Question

1. You manage a pension fund that promises to pay out $10 million to its contributors in five years. You buy $7472582 worth of par-value bonds that make annual coupon payments of 6% and mature in five years. Right after you make the purchase, the interest rate on same-risk bonds decreases to 4.1%. If the rate does not change again and you reinvest the coupon payments that you receive in same-risk bonds, how much will you fall short of the money that you promised? Write your answer as a positive number and round it to the nearest dollar.

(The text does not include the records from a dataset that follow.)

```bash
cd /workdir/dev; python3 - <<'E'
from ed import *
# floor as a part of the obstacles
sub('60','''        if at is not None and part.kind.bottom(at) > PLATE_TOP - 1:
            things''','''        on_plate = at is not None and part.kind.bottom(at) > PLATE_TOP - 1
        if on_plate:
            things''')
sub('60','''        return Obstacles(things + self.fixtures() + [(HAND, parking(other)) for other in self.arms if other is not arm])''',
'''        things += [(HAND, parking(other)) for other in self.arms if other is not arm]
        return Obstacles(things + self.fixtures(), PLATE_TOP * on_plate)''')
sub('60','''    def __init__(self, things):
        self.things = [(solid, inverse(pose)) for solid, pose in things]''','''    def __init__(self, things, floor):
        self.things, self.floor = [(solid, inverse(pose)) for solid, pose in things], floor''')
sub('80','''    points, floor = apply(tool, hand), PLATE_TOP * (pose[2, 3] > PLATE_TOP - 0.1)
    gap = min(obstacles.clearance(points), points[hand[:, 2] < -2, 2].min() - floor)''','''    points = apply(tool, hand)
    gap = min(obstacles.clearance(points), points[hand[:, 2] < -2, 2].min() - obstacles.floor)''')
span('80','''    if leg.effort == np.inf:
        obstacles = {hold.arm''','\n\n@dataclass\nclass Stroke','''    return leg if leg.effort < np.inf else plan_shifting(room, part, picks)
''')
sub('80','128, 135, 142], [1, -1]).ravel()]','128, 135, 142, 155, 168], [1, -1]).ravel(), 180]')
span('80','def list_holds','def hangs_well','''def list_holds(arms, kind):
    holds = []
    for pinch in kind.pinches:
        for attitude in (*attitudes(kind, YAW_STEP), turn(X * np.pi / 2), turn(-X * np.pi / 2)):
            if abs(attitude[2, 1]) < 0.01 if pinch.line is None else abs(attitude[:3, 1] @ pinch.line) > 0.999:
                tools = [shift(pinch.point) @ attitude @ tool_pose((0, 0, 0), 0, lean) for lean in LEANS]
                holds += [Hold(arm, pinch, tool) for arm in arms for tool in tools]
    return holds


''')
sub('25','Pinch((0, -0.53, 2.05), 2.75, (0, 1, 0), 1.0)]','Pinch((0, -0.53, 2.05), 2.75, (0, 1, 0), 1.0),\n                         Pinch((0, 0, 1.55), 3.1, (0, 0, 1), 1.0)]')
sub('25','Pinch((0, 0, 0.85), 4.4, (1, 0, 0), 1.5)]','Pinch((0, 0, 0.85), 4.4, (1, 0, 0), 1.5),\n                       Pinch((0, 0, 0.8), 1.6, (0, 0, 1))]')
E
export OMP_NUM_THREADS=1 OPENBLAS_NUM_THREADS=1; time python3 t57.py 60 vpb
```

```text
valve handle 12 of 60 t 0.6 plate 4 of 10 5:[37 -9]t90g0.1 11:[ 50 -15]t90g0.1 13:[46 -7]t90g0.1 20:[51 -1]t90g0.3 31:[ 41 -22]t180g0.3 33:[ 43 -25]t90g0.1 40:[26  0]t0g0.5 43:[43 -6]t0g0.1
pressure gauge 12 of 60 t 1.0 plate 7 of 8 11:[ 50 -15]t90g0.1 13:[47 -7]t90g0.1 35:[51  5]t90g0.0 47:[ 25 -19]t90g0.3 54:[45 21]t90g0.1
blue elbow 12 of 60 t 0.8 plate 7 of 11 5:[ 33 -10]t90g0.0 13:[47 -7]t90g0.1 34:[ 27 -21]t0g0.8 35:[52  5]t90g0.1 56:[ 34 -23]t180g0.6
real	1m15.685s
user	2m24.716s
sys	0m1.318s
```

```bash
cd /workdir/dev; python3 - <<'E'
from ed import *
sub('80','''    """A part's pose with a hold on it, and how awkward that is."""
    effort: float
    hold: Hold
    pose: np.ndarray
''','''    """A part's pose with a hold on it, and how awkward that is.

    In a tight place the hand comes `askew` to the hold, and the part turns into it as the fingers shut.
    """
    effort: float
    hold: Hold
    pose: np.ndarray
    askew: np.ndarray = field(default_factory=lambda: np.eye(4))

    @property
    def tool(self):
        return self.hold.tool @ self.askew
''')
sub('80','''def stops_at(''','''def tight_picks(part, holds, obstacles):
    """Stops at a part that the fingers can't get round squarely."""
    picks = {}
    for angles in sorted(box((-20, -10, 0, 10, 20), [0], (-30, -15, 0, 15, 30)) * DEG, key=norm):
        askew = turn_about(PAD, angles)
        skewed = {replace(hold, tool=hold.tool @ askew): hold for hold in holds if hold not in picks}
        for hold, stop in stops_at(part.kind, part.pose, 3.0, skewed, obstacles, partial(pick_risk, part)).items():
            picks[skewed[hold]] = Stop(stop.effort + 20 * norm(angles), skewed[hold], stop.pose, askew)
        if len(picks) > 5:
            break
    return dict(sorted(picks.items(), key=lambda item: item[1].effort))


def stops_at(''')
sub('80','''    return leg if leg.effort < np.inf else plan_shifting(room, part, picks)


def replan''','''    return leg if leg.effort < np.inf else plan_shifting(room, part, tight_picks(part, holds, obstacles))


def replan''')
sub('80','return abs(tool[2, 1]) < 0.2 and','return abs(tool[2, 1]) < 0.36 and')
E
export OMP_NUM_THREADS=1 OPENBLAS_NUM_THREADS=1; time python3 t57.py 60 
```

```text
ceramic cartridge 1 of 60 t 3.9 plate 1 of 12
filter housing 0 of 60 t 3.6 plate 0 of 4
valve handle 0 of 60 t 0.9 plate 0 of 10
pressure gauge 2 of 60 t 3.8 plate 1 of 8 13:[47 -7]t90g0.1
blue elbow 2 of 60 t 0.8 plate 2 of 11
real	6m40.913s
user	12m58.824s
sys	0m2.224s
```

2. Your pension fund is invested in $40 million worth of bonds with a duration of 5.5 years and $60 million worth of bonds with a duration of 8 years. The "target date" (the date that the fund needs to pay its contributors) is 6.978 years from now. To become duration-matched, the fund needs to shift how much of its money from 8-year duration bonds into 5.5-year duration bonds? Round your answer to the nearest dollar.

Answer 1

1. At the end of 5 years, the par value of the bonds will be recovered, i.e. $7,472,582.

To determine the future value of annual coupon payments received, we will use the FV of ordinary annuity's formula:

Here, P = 6% of $7,472,582 = $448,354.92

r = Interest rate = 4.10%

n = 5 years

FV of annuity = $448,354.92 * [ {(1+4.10%)^5-1}/4.10% ] = $2,433,292.74

Shortfall at end of 5 years = $10,000,000 - $7,472,582 - $2,433,293 = $94,125

2. Total sum invested (Dp) = $100 million

Let w1 be the sum invested in duration 5.5 years bond

& (1-w1) be the sum invested in duration 8 years bond

Duration of a portfolio (Dp) = w1*D1 + (1-w1)*D2 = 6.978

w1*5.5 + (1-w1)*8 = 6.978

w1 = 0.4088 = 40.88%

1-w1 = 0.5912 = 59.12%

Therefore, 40.88% of the total sum invested should be in duration 5.5 years bond. i.e. an additional $0.88 million needs to be taken out of duration 8-year bonds and put into duration 5.5 years bond.